Today, Vice President Cheney continued the Bush administration’s legacy tour by appearing on Rush Limbaugh’s radio show. Limbaugh’s hard-hitting questions included, “What are you most proud of?” and praise such as, “Over the years when I’ve spoken to you, you have purposely avoided any partisanship, because I know that this has been a policy of the administration.
At one point, Limbaugh mocked President-elect Obama’s promise to close the Guantanamo Bay detention facility. Cheney agreed and defended Guantanamo, saying that it has been “very well run”:
CHENEY: I think so. I think Guantanamo has been very well run. I think if you look at it from the perspective of the requirements we had, once you go out and capture a bunch of terrorists, as we did in Afghanistan and elsewhere, then you’ve got to have some place to put them. If you bring them here to the U.S. and put them in our local court system, then they are entitled to all kinds of rights that we extend only to American citizens. [...]
So Guantanamo has been very, very valuable. And I think they’ll discover that trying to close it is a very hard proposition.

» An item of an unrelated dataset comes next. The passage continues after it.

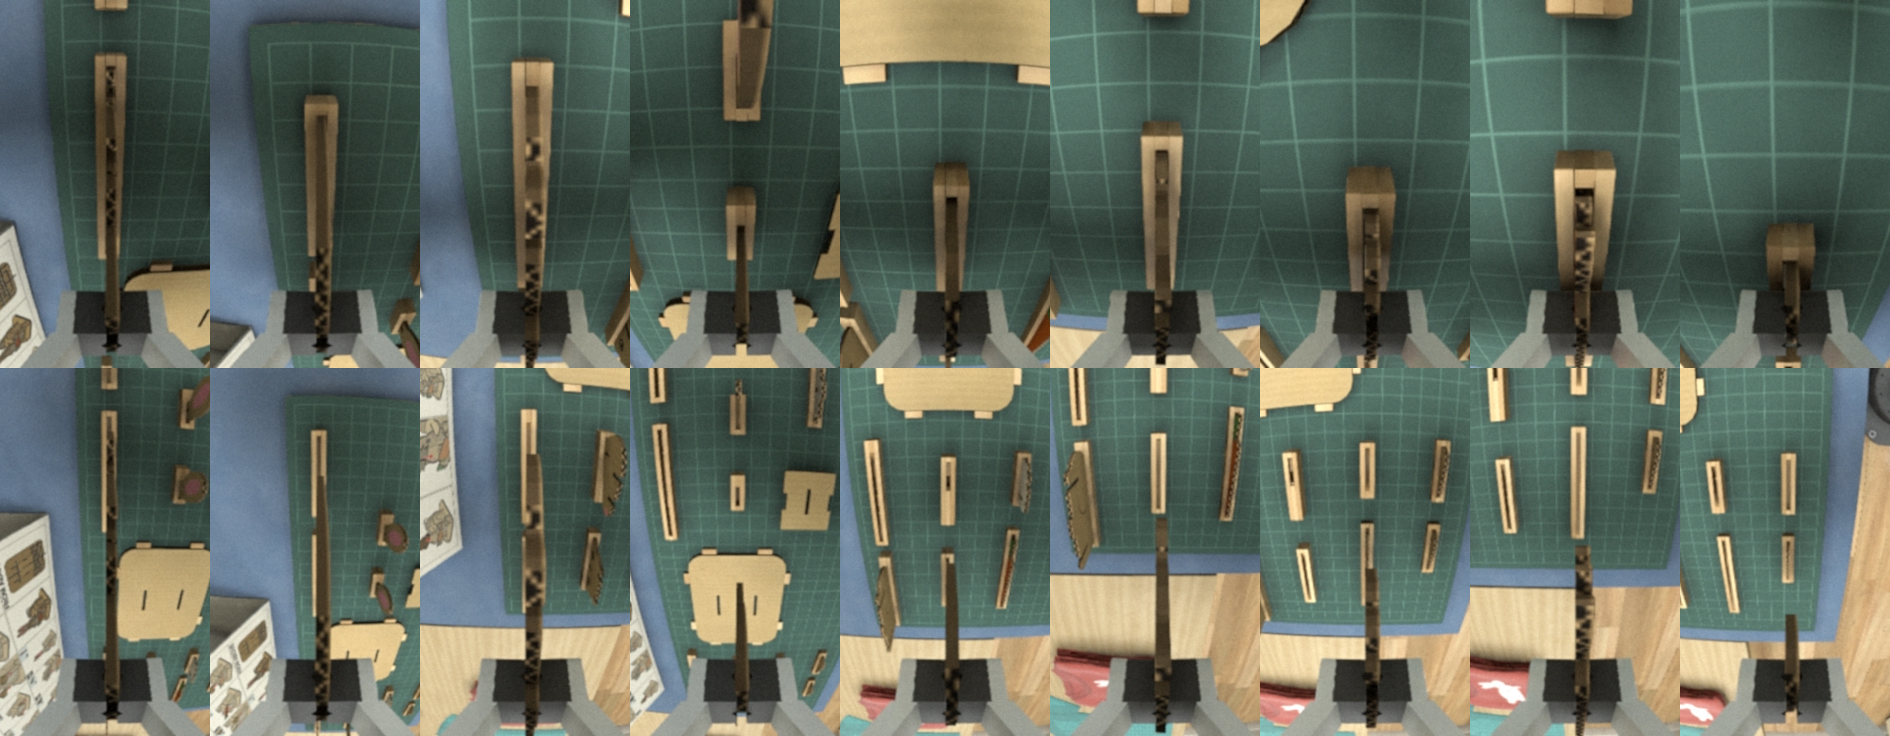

One reason that Obama has a better chance of closing Guantanamo is that he won’t have Cheney over his shoulder. President Bush, Secretary of State Condoleezza Rice, and Defense Secretary Robert Gates have all said that they would like to close the detention facility. However, these efforts have been repeatedly blocked by officials in Cheney’s office, who object to moving detainees into the United States.
Guantanamo is not well-run, and its presence is putting U.S. servicemembers at risk rather than saving lives. As former Navy general counsel Alberto Mora has explained, Guantanamo and Abu Ghraib are “the first and second identifiable causes of U.S. combat deaths in Iraq.” (CAP’s Ken Gude has put together a plan on how to safely close Guantanamo and transfer the detainees.)
In recent months, other current and former White House officials have been out highlighting Guantanamo as a positive part of Bush’s legacy. Last week, former attorney general John Ashcroft said that detaining terror suspects has been a “humanitarian act,” and Rice disputed that the U.S. image has been “tarnished” by torture.